Fourth, credit is expensive for start-ups that are risky and lack collateral and credit history. A huge percentage of start-ups fail, and traditional lenders treat them with appropriate risk. The CUCI has overcome this challenge through Community Development Financial Institutions and credit unions, but it is a constant obstacle. Mondragon USA, according to Barker, is working on creating links between 1worker1vote and the National Cooperative Bank.
Fifth, experience with co-operative economic enterprise is rare in the general population. Financial institutions are unfamiliar with co-ops, entrepreneurs, even those with explicitly social missions, are often unaware that co-ops are a viable business strategy, and education infrastructure to educate people is largely absent. Mondragon USA is working on starting an online masters program in cooperative business development, which will launch through a pilot program with the City University of New York, or CUNY, in September, Barker explained. CUNY also currently provides legal support to co-ops.
And lastly, the CUCI currently lacks the support infrastructure that, according to the union co-op model, the central co-op of coops should provide. It is currently unable to be proactive in starting new co-ops, and, according to Barker, it has even had to turn down groups who have come to the CUCI with ideas. The CUCI is actively seeking grants to further develop its support structures, and it is hoping to address the education problem in the short-term by establishing a course that will bring groups in to train them together over a couple weeks.

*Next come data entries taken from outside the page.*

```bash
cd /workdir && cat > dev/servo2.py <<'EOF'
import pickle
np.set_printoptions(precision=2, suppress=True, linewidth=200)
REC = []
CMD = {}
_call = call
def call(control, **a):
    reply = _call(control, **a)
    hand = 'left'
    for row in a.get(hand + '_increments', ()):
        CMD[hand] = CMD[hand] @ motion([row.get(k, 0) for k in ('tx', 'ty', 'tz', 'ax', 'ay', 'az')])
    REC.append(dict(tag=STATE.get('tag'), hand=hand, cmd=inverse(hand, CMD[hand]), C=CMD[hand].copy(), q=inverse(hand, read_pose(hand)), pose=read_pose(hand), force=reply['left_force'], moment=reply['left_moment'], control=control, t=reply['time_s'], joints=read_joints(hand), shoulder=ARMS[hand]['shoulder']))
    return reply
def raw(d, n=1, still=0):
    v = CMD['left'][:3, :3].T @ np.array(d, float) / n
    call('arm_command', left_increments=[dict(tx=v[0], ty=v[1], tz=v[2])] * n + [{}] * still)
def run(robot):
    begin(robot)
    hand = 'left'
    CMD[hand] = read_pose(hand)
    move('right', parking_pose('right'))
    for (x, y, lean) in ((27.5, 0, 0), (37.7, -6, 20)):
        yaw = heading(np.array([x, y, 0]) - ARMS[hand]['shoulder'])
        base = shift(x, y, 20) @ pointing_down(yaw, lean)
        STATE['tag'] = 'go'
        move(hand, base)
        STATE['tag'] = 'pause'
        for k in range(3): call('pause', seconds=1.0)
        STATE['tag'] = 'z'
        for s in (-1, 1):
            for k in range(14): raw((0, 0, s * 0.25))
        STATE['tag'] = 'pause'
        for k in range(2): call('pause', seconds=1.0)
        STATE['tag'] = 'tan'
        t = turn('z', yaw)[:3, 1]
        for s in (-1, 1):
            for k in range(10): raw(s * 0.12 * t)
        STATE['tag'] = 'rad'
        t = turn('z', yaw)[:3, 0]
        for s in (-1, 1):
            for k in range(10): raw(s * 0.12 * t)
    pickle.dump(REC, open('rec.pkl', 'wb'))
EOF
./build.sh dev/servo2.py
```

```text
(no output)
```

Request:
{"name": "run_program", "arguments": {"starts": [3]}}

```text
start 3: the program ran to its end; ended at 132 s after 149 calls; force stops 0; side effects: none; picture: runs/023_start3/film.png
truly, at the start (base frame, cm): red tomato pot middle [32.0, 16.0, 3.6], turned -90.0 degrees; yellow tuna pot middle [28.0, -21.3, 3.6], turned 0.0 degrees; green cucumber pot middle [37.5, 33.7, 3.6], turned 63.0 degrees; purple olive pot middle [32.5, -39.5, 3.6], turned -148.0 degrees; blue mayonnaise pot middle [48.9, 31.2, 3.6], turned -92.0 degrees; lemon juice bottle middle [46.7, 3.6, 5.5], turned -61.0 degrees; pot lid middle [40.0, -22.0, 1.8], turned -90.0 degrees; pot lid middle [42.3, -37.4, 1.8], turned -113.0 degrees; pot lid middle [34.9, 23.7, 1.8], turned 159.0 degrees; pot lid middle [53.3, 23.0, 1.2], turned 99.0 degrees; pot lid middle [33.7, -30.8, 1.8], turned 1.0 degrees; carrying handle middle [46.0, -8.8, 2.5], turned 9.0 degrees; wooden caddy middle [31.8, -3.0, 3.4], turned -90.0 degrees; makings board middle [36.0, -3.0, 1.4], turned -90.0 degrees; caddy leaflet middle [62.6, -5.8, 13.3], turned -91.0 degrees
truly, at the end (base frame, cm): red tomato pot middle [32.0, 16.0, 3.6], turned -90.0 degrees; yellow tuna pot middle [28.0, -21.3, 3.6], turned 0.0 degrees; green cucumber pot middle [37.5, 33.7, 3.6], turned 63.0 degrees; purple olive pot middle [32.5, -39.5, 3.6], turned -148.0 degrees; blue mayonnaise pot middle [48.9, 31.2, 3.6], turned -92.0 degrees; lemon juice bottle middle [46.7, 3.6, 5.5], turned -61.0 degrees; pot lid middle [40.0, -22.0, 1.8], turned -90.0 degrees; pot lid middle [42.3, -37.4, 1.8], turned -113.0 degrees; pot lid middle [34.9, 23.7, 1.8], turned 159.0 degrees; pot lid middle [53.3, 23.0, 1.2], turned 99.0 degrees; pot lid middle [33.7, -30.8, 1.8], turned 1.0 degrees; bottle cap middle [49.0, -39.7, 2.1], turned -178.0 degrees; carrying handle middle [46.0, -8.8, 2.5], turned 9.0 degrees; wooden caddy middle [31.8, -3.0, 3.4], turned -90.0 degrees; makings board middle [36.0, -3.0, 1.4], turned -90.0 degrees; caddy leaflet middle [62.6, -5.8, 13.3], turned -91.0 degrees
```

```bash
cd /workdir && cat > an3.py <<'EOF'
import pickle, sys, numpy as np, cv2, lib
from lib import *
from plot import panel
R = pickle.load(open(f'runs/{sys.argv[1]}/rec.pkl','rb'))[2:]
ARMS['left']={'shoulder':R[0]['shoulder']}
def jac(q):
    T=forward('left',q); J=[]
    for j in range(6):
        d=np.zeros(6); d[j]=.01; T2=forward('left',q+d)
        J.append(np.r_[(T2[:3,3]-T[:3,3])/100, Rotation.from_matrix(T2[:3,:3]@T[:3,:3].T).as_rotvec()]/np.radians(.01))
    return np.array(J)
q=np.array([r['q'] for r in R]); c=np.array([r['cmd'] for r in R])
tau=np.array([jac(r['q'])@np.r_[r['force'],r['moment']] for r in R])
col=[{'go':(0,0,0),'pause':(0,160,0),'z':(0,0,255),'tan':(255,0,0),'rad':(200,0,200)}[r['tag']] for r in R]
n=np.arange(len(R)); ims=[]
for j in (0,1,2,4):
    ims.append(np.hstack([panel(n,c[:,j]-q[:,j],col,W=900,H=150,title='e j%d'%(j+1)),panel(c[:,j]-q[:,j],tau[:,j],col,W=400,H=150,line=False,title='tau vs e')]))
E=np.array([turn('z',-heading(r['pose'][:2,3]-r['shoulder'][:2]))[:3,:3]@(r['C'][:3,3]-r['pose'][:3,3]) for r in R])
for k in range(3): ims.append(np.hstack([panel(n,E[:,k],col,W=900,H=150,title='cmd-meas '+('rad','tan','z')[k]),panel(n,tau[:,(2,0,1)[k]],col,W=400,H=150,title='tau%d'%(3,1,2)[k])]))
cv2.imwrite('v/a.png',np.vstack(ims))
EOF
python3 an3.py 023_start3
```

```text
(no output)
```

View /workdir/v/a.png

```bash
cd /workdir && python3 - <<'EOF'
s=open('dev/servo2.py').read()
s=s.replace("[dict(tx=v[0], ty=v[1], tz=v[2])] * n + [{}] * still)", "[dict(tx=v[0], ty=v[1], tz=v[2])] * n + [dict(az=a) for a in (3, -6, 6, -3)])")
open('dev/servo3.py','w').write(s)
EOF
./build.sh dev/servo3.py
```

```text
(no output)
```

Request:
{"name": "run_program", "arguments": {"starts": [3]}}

Mondragon USA and the long-term vision
If the CUCI and the larger 1worker1vote network are successful, they will demonstrate a viable alternative model of resource management capable of significantly augmenting, or even beginning to displace, the current model that has divided our society into an elite wealthy minority and a great mass of disenfranchised people.
Existing only as an idea in 2009, when United Steelworkers and Mondragon USA joined forces, the union co-op model has spread to 10 U.S. cities. While its implementation is most developed in Cincinnati, and in Cleveland with the Evergreen Cooperatives, significant union co-ops exist in Pittsburgh, with the Clean & Green Laundry, and in Denver, where a Colorado-Denver Union Co-op Initiative is under development.
The national network is also developing, as Mondragon USA initiatives to increase access to credit, through the National Cooperative Bank, and to educate about cooperative business practices, with CUNY, are underway. Cincinnati will also host a union co-op conference on November 13 and 14 that will bring people together from around the country.
The CUCI founders are certainly convinced it can work. “I’ve believed in the model since I saw that it there [in Spain],” said Flequer Vera, who traveled to Mondragon with Ellen Vera and Kristen Barker. “They’ve been there 59 years and it’s working. Made me think you can be scalable.”
They’ve begun to build the model piece by piece, with a commitment to incremental progress focused on the long-term. “Within a 25-30 year timeframe, the integrated network of the Mondragon cooperatives helped transform their region from a poverty stricken area to a thriving community with nearly full employment,” Barker explained. “That’s the kind of transformative change we are working towards.”